L'Afrique intensifie sa répression contre la communauté LGBTQ+
Une vague de répression sans précédent frappe la communauté LGBTQ+ à travers l'Afrique. Du Sénégal au Ghana en passant par l'Ouganda, les parlements adoptent des lois draconiennes qui criminalisent l'homosexualité et menacent les droits fondamentaux de millions de personnes.
Ouganda : Deux femmes emprisonnées pour s'être embrassées
L'affaire qui secoue actuellement l'Ouganda illustre parfaitement cette dérive autoritaire. Wendy Faith, une musicienne de 22 ans, et Alesi Diana Denise, 21 ans, ont été arrêtées après avoir été vues s'embrassant en public. Leur appartement a été fouillé suite à des « informations » transmises par des voisins dénonçant des « actes inhabituels ».
Libérées une première fois sous cautionnement après une semaine de détention, elles ont été arrêtées de nouveau quelques heures plus tard. Les autorités craignent qu'elles tentent de fuir le pays, ce qui en dit long sur la gravité de leur situation.
Frank Mugisha, directeur de Sexual Minorities Uganda, dénonce cette injustice sur les réseaux sociaux : « Elles n'ont commis aucun crime et devraient être avec leurs familles et leurs amis, pas en prison. »
Des lois parmi les plus sévères au monde
L'Ouganda dispose depuis 2023 d'une des législations les plus répressives de la planète. Cette loi prévoit l'emprisonnement à vie pour les relations homosexuelles et la peine de mort pour les actes « aggravés » impliquant des mineurs, des personnes âgées ou handicapées.
Les conséquences sont dramatiques. Le Human Rights Awareness and Promotion Forum rapporte près d'un millier d'interventions depuis l'adoption de cette loi. « Des gens sont arrêtés, harcelés, évincés de leur appartement à cause de la loi », déplore Oryem Nyeko, analyste de Human Rights Watch.
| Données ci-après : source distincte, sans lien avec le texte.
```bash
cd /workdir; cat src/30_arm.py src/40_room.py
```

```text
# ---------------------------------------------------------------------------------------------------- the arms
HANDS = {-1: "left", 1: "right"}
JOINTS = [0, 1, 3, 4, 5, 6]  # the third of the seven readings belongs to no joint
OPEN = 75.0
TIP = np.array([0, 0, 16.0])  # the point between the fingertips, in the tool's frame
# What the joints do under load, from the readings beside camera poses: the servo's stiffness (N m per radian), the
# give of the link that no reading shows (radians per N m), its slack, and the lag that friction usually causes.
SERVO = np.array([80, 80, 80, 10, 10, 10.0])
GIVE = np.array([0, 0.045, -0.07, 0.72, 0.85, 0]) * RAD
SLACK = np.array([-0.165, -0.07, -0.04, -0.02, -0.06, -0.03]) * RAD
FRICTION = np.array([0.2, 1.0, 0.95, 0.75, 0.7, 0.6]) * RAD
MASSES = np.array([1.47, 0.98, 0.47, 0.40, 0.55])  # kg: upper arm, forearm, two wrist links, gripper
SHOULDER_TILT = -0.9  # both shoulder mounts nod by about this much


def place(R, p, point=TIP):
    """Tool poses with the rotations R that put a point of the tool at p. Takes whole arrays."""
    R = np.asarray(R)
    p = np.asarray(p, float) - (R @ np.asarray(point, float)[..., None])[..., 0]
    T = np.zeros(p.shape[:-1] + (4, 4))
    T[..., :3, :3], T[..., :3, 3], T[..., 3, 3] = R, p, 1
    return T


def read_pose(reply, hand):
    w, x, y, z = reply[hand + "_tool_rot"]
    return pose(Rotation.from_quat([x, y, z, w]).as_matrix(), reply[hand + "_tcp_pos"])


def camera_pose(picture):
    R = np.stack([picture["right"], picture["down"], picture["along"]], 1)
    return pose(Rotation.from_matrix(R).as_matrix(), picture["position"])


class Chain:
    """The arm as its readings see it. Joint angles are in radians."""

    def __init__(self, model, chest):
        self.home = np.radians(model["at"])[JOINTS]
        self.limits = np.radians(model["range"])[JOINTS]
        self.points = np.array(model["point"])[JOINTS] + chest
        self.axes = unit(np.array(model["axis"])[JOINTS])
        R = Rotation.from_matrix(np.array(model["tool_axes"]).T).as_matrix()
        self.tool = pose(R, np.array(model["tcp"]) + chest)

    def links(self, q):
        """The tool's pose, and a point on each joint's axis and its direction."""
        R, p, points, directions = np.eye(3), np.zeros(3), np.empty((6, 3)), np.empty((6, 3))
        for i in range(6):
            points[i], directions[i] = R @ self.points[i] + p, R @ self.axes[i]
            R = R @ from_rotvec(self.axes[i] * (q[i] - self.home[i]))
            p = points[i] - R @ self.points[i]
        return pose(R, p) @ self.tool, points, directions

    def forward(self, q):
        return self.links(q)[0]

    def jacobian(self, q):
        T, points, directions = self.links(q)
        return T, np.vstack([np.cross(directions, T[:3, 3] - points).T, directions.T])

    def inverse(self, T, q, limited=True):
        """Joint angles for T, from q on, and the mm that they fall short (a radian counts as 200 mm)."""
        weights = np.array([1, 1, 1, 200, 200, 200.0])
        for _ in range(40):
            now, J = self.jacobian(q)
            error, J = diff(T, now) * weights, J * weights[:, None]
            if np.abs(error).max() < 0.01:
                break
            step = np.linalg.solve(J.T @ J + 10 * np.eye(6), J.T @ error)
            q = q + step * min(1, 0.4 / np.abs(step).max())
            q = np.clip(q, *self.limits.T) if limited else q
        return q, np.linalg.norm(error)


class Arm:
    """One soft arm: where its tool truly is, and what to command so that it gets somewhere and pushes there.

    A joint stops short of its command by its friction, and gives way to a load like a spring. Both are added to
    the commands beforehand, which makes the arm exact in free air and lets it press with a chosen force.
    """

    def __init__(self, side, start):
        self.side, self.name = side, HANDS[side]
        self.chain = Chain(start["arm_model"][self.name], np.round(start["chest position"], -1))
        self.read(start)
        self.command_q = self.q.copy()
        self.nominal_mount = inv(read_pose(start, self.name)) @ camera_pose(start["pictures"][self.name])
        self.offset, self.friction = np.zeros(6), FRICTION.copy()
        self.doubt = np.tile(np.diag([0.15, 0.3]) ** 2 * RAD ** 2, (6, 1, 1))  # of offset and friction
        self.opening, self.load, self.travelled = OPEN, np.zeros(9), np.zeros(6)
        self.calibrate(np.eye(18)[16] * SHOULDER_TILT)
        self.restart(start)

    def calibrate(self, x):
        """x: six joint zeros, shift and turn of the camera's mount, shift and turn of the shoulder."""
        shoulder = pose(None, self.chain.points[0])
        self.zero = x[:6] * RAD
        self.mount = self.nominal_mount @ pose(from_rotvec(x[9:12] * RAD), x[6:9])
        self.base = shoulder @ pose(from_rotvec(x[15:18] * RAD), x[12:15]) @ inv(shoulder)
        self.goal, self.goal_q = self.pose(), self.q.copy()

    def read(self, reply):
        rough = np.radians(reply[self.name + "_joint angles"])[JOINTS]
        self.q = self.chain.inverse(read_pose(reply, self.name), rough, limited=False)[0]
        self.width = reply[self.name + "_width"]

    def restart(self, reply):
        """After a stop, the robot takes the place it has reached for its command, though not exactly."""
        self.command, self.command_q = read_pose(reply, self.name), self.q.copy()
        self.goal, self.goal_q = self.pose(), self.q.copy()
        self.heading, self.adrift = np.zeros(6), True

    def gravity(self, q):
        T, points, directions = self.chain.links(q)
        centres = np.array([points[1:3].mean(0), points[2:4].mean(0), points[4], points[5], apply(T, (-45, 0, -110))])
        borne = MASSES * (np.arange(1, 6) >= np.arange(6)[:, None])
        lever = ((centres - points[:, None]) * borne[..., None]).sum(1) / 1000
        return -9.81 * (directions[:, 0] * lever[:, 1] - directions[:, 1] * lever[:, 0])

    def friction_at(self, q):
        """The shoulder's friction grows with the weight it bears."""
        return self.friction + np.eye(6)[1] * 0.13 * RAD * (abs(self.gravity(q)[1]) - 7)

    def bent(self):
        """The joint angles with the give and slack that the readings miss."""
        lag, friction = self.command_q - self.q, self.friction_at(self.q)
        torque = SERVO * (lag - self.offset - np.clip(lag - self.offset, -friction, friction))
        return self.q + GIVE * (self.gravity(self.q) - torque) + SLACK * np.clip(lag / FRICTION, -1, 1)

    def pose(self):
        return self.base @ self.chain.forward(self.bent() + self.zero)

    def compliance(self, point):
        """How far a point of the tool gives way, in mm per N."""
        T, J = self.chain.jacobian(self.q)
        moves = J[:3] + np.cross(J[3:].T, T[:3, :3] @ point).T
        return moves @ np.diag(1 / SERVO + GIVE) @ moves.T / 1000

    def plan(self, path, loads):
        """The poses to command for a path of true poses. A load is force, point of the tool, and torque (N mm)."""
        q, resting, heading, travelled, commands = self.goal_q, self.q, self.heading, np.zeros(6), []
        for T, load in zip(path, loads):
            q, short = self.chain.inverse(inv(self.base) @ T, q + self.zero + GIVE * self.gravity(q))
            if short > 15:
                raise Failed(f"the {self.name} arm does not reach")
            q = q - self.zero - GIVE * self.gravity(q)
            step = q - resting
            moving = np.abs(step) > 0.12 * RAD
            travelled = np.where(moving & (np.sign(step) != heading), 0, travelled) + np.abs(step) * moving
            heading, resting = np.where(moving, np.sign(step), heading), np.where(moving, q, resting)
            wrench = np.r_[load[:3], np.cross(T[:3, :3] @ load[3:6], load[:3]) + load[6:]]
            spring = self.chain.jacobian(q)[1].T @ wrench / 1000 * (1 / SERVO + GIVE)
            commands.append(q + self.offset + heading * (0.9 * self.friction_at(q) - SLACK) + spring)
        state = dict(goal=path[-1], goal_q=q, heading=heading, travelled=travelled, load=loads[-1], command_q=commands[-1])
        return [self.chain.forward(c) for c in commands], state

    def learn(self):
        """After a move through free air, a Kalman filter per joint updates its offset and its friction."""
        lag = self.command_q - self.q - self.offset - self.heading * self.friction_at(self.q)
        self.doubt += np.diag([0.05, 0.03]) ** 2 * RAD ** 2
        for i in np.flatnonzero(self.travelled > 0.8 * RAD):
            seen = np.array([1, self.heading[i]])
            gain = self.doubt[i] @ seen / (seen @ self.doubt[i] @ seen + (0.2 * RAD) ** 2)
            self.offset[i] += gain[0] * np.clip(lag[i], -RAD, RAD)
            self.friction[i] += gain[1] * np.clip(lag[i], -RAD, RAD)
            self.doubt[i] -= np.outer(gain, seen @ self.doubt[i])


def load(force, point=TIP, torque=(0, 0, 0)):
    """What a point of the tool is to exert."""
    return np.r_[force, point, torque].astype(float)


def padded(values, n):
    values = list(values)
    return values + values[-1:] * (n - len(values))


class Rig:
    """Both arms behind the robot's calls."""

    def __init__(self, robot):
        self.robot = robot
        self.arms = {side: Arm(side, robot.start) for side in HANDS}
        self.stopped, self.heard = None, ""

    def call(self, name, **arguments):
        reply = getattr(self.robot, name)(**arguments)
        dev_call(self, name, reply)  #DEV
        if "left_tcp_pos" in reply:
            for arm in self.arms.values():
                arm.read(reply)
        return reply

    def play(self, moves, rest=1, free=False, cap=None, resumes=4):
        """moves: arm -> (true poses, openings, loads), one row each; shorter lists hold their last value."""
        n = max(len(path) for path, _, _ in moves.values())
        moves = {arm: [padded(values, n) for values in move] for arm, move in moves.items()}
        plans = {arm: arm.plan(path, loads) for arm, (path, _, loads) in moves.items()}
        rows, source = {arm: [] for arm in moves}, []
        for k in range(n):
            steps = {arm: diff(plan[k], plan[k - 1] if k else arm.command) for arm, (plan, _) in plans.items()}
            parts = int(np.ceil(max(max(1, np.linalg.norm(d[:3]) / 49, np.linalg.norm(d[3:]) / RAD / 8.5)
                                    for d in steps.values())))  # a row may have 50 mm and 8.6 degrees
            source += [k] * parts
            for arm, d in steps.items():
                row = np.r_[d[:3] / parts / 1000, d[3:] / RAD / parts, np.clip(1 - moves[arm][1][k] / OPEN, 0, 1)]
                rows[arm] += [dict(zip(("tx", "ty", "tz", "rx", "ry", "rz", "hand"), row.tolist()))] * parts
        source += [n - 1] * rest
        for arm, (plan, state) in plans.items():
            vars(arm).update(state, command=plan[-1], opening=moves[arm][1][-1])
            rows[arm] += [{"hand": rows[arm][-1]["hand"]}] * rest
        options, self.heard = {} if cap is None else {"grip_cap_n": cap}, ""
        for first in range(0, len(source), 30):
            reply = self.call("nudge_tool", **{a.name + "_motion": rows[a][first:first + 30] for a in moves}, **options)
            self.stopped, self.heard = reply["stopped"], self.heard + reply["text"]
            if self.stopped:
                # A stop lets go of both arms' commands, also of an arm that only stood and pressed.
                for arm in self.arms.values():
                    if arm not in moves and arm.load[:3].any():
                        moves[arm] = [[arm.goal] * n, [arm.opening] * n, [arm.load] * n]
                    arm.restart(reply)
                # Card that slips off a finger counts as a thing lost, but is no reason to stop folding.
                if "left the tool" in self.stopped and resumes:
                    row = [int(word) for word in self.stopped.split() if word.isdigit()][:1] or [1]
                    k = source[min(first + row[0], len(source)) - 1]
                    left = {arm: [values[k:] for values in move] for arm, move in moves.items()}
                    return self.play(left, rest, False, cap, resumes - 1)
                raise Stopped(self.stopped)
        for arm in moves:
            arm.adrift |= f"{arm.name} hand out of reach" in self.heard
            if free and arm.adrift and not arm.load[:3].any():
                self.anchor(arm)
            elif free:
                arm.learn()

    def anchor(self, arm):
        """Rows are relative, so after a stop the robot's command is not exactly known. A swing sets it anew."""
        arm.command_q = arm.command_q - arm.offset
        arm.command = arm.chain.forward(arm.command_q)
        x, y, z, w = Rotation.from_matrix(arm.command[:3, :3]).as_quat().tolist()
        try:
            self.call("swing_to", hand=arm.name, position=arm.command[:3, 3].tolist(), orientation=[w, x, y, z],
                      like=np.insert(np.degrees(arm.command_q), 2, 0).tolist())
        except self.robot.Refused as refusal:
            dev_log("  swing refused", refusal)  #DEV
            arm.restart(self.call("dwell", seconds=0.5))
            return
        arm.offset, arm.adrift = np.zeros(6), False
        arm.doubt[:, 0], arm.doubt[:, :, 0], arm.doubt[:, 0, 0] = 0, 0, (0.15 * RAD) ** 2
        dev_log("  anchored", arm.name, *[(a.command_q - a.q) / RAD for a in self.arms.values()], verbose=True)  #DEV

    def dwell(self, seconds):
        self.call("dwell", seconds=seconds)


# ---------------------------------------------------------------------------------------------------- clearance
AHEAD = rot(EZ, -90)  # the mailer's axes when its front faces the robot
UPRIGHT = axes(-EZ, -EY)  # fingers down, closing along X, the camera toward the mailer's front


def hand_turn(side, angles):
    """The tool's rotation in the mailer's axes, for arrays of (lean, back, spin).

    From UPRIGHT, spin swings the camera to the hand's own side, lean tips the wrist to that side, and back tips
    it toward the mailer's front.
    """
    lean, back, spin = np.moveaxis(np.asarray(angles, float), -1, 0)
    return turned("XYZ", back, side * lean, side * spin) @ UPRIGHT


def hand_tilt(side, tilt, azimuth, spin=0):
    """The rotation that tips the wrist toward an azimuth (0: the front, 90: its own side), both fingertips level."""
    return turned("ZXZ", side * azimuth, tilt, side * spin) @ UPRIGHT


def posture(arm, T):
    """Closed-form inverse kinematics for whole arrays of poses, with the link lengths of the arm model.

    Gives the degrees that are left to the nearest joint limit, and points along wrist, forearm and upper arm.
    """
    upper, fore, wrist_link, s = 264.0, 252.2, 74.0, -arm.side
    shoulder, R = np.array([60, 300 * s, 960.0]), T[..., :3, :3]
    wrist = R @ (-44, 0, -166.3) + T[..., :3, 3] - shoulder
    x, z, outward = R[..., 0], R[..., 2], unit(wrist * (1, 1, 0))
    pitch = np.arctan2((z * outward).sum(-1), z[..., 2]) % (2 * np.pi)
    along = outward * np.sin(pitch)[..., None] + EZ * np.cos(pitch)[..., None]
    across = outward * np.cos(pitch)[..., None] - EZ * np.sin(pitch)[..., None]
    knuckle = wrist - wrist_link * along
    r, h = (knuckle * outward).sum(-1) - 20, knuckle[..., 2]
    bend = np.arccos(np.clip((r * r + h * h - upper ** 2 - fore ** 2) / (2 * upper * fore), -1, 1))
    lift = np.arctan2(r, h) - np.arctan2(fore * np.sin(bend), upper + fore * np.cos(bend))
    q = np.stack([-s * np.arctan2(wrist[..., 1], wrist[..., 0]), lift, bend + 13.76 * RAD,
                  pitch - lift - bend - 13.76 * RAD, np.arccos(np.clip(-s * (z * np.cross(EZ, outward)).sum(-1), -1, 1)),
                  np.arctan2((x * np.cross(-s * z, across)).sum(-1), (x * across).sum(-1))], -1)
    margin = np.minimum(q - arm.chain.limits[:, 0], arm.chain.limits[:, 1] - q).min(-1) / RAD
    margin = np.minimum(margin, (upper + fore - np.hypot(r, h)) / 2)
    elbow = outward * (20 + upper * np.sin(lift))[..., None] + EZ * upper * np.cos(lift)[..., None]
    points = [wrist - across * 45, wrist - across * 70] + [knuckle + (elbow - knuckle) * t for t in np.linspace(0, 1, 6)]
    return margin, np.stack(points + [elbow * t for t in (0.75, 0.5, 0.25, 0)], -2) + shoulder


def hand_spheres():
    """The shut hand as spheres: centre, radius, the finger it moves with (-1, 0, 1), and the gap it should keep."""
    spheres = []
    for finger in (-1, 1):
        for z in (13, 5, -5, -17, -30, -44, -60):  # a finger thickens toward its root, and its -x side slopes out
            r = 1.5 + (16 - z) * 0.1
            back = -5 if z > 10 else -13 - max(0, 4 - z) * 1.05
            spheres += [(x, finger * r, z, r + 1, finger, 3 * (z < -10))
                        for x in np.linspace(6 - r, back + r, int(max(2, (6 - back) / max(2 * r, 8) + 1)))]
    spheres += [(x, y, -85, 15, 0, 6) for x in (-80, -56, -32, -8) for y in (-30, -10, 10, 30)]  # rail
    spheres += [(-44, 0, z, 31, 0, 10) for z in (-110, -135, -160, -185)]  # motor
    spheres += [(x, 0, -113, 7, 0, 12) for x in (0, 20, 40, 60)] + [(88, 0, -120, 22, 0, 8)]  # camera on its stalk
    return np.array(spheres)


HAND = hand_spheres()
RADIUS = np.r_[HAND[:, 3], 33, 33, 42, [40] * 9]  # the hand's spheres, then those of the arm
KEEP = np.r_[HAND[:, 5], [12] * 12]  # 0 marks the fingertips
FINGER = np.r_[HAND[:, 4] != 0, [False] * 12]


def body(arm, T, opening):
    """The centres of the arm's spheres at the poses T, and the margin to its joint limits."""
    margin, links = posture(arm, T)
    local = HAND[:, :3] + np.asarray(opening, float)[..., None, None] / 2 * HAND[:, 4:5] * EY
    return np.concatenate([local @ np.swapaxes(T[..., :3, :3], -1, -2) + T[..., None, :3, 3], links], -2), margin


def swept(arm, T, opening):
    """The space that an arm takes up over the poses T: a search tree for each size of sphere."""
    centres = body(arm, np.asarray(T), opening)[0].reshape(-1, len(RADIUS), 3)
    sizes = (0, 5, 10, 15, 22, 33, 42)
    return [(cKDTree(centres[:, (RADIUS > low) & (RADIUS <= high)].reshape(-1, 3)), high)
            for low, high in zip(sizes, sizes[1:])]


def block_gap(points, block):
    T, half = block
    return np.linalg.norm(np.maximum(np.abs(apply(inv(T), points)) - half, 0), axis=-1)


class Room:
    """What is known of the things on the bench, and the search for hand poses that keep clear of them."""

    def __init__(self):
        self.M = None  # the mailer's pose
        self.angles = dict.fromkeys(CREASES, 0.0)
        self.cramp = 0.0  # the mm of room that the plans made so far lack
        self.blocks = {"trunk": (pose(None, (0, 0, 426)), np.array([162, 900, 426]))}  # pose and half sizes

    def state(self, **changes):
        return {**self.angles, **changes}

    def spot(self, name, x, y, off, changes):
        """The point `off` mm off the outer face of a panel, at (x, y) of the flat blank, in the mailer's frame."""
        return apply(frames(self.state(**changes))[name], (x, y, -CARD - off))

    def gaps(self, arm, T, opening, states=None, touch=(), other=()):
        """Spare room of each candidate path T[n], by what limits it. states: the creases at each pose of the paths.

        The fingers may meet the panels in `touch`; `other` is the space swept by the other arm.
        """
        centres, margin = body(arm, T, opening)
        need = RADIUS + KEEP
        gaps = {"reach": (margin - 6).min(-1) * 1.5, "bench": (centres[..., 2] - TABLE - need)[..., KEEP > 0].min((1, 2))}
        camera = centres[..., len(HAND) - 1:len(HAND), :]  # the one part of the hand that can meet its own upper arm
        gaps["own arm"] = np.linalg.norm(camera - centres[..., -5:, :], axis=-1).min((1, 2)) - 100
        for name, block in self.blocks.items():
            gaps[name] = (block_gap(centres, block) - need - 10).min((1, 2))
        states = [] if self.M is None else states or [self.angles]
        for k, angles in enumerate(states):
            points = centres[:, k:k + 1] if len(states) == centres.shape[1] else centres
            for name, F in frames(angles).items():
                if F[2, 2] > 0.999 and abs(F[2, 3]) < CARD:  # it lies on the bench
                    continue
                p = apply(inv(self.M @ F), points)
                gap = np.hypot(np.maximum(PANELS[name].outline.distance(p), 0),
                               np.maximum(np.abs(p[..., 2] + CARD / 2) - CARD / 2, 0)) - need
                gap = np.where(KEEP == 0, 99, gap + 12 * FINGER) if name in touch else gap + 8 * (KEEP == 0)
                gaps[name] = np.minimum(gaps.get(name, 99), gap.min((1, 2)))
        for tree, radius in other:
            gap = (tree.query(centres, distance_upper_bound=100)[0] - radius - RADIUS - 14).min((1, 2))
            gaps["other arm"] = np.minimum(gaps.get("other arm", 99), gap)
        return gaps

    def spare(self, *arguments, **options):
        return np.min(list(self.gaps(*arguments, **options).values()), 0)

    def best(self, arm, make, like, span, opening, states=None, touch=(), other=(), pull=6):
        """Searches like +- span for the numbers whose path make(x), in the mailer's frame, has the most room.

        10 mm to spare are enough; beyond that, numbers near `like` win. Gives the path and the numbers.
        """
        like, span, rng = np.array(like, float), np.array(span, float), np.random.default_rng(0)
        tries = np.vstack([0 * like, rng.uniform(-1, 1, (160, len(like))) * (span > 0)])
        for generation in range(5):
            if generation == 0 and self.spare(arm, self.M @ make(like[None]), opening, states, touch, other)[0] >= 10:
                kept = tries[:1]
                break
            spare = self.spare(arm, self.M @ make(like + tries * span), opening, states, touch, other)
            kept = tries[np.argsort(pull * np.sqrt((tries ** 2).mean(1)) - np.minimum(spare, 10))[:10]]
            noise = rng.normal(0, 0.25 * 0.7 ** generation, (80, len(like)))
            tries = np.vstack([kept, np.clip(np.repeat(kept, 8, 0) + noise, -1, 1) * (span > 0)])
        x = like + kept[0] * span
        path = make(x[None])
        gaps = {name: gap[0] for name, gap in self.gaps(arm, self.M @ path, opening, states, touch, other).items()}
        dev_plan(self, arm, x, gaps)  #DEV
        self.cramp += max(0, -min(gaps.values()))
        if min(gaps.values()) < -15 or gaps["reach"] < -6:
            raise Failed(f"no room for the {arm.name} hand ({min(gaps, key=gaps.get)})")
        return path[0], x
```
Le Sénégal et le Ghana emboîtent le pas
Cette répression s'étend désormais à d'autres pays. Le Sénégal vient d'adopter à l'unanimité (135 voix contre 0) un projet de loi durcissant la répression des « actes contre nature ». Le texte sanctionne « l'homosexualité, la bisexualité, la transsexualité et la zoophilie » avec des peines de 5 à 10 ans d'emprisonnement et des amendes pouvant atteindre 25 000 dollars.
« Ici dans notre Afrique, dans notre Sénégal, nous n'acceptons pas cette homosexualité. Ce n'est pas dans notre culture », a déclaré la députée Fama Ba, résumant l'état d'esprit qui prévaut.
Au Ghana, un projet de loi similaire prévoit trois ans d'emprisonnement pour toute personne s'identifiant comme homosexuelle. Le nouveau président John Dramani Mahama est maintenant appelé à le promulguer.
Une discrimination institutionnalisée
Selon Amnistie internationale, plus d'une trentaine de pays africains sur 54 criminalisent les relations homosexuelles. Cette situation alarme la communauté internationale.
Le haut-commissaire des Nations unies aux droits de l'homme, Volker Türk, s'est dit « profondément préoccupé » par ces projets de loi « néfastes » et appelle les dirigeants africains à ne pas les promulguer.
Pour les analystes, cette répression s'explique par un mélange de facteurs religieux, culturels et politiques. Les dirigeants voient dans la communauté LGBTQ+ « une cible facile pour se faire valoir » auprès de populations souvent conservatrices.
Cette dérive autoritaire représente un recul majeur pour les droits humains sur le continent africain et menace la sécurité de millions de personnes LGBTQ+ contraintes de vivre dans la clandestinité.